The film is a love story between Harry Singh (Shahid Kapoor), a Hindu Punjabi boy, and Ayat Rasool (Sonam Kapoor), a Kashmiri Muslim girl who has moved in with her paternal aunt, Fatima Bua due to the ongoing uprising in Kashmir.
The story is set against the political strife in India and the US: the Babri Masjid horror, the 1993 Mumbai blasts, 9/11 in the USA, Kargil and the Ahmedabad blasts. The film is so long that it could have accommodated a couple more of the heinous terror attacks in India in that much time.
It's "loaf at first sight" for Harry when he goes to the village bakery one morning to get his daily bread. He is transfixed as Ayat hands him the loaves, bursting into peals of laughter reminiscing of the first time she saw him in her burkha-clad avatar, covered in gunk from the fields. Harry, who had until then, always wanted an English mem, is hopelessly in love from that minute on and the song Rabba captures the emotions beautifully. Stolen glances and faux cycle chain repairs aside, Harry finally musters enough courage to ask Ayat on a rainy afternoon, "Baarish khatam hone se pehle bata dena ki main zinda rahoon ya mar jaoon," to which she says, "Kal subah jab bakery aaoge toh bata doongi."
This exchange is the only clue to Harry's passionate love for Ayat and it takes many, many reels to know how she really feels subsequently as the plot stretches out from Mallukot to Scotland to Switzerland, and finally, Ahmedabad.
Harry and Ayat are separated by destiny and some really strong divine forces because every time it seems like they have finally found each other for good, the plot moves into another complicated hurdle that throws them further apart.

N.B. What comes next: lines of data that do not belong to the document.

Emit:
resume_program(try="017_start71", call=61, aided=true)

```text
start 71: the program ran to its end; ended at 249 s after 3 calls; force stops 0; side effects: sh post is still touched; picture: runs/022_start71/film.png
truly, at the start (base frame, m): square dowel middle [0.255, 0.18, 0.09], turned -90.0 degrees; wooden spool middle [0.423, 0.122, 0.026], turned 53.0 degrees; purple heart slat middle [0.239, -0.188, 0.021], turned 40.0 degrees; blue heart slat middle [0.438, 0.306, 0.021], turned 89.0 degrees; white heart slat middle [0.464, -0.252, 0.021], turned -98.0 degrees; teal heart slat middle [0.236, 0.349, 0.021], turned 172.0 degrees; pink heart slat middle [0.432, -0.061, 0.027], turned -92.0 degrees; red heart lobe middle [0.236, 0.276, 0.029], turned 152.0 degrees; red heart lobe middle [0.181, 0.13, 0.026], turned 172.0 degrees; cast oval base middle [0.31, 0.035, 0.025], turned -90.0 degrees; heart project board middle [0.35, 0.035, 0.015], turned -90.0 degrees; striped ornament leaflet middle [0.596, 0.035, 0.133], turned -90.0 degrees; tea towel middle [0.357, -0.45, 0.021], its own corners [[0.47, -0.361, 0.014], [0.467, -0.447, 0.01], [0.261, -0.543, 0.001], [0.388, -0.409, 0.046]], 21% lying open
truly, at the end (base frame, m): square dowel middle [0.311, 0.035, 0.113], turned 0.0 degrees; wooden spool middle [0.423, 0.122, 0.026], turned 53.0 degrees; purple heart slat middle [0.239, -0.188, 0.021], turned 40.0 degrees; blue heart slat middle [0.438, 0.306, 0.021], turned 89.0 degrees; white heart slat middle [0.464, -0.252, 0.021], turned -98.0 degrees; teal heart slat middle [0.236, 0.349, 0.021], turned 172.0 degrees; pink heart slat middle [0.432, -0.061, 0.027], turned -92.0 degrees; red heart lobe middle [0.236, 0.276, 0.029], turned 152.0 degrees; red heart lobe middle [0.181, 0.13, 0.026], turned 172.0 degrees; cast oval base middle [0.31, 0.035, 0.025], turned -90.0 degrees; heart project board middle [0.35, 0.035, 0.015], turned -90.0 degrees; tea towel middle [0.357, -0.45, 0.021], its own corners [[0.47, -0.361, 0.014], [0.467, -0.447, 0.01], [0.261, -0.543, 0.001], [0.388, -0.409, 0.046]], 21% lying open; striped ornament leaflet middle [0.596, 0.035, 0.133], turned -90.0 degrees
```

The Scotland run-in is strange as she spots him in his dashing IAF pilot avatar at a streetside café after seven years but chooses not to speak to him! Err, after seven years of wanting to meet him, playing hide-and-seek is really not the way to get your man! What if she were to lose him again? Nah! Ayat prefers the old sighing and pining from a safe distance approach. It takes him to spot her walking down a street and chase her around for coffee. Thank God! Otherwise the film would drag on for three more hours!
When there are perfectly plausible and natural reasons for the couple to meet each other, one of them voluntarily or involuntarily misses the chance and if you see the film, you'll know there are many. But when they do meet in an extremely heroic circumstance wherein he saves her life towards the end of the film, it seems a tad contrived.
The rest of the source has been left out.